I’m not going to lie. I can’t say that I was in love with Days 3-4. On Saturday evening, there was a point when I began to think that maybe my mind was unchangeable. Perhaps, I couldn’t focus enough on what I was reading because I was too busy dwelling on what I was feeling. Sometimes it feels like I have a laundry list of things that are on my mind and stopping me from feeling happy. I am consistently trying to think of all the amazing things I have and block out the few hurdles that are set before me. On Friday, I took those blocks down and let everything that I had been trying to keep at bay consume me. When I got home from a friend’s birthday party Friday night, I was in no mood for meditating. Thankfully, the book read my mind and it did not call for it that evening. As sad as it sounds, I wanted to sit there and just reflect on everything that was causing any kind of grief in my life. I let it all in and let it all out (in the form of some crocodile tears). A funny thing happened as I sat there sifting mascara out of my eyes. I started to have an internal conversation with myself over why certain things were happening/ had happened. This was kind of new for me. In the past, I would get drunk, feel sorry for myself, cry, eat some chocolate and then get over it (in the sense of not letting it bother me for the rest of the night). This time, I pushed past the feeling sorry for myself and started to think of how everything happens for a reason and how I was determined to come out the other side of this a better and happier person. Sometimes we need things in our life that push us and often times those things feel horrible when you are in the moment. If we can’t see beyond the bad, we can never welcome the good. I am not saying that I live by this 24/7 (if I did I wouldn’t need to be reading this book). I have many times where I convince myself that it actually feels worse to try and be positive. Sometimes when I am in the thick of something “bad” and someone tries to get me to see the positives, the only thing that puts an internal smile on my face is envisioning me shanking them. Let’s just say I’m a work in progress.

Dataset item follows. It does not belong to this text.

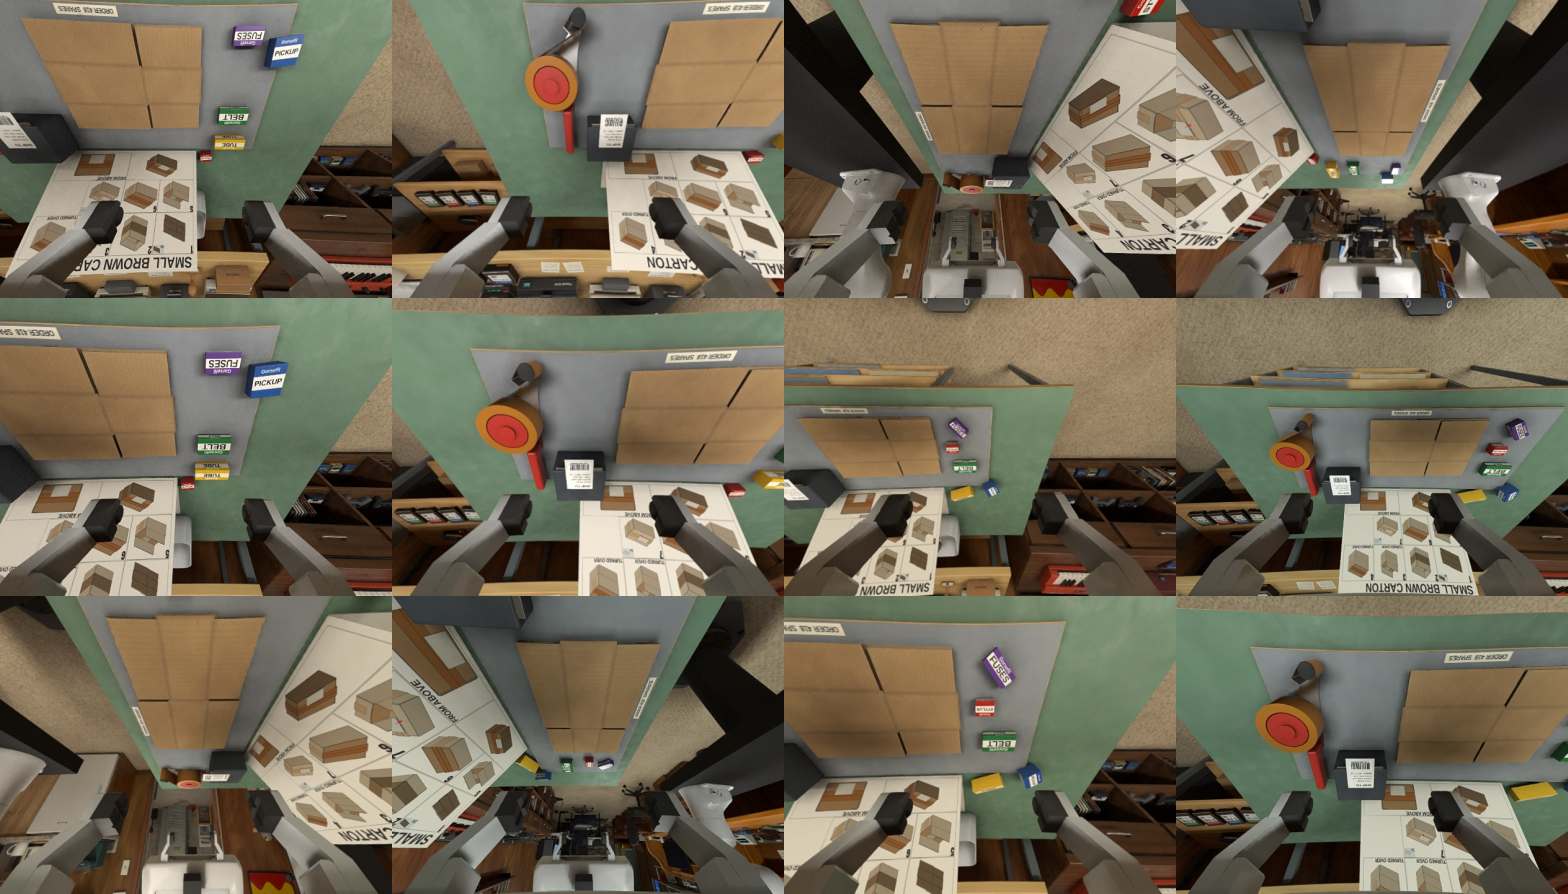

Ok, so let’s step back from what is sure to be my eventual murder rap and continue with Day 3 of the book.
“Love did not create this”
This is actually a pretty important thing to keep in mind. If you are going to let in the positive vibes, you have to remind yourself that all of the negative thoughts are coming from a place that can be overturned or replaced. The only assignment for the day was to write yourself a letter, sign it and then put it in a spot in your place that you tend frequent a lot throughout the day. Naturally, I stuck mine on the front of my fridge. The letter goes a little something like this:
Dear Inner Guide,
I am committed to transforming my fears to love. I will open my heart and mind to love and I will let my intuition guide me. I welcome all the spiritual assignments that may come and I am ready, willing and able to smother my fears with the light of love. I choose to see love instead of fear.
Day 4 is all about gratitude. I like the idea of gratitude because it forces you to think about all the good things in your life which kind of makes you realize what a kick in the ass you need for constantly ignoring those aspects. like day 1 and 2, readers are instructed to make a list. This time, I am to list the top 10 things that I am grateful for….so here goes nothing.
- Great Parents and a strong relationship with them
- Good friends
- Making good money for my age
- My health
- A roof over my head
- Being attractive
- An education
- Creative skills
- Sense of humour
- Living in Toronto
Ok, so those may have been the first 10 things that came to my head, but they are things to be grateful for nonetheless. Anyways, after writing out some things I am grateful for, I am instructed to go back to day one, look at the “fears” that I wrote down and then address the ways in which they could be seen as positives. I am not quite ready to share those yet (I mean one of my fears is being vulnerable afterall). So that is day 3 – 4. Learning to recognize the things that fear and negativity have caused while appreciating the things that love and positivity have allowed to flourish. Day 5 is on forgiveness….that should be a good one. I have a tendency to forgive others far too easily while often times holding myself on the hook in their place.
Now I am off the watch the final episode in the 4th season of Arrested Development. I was thinking how quickly 15 episodes go by but then I realized it was 9:30pm and I clearly need to get a life. Jokes. Is there anything better than sitting in your pj’s, eating a late-night dinner and watching copious amounts of a great show? Probably.
Day 5 Affirmation: I forgive myself for choosing fear. Today I choose love instead.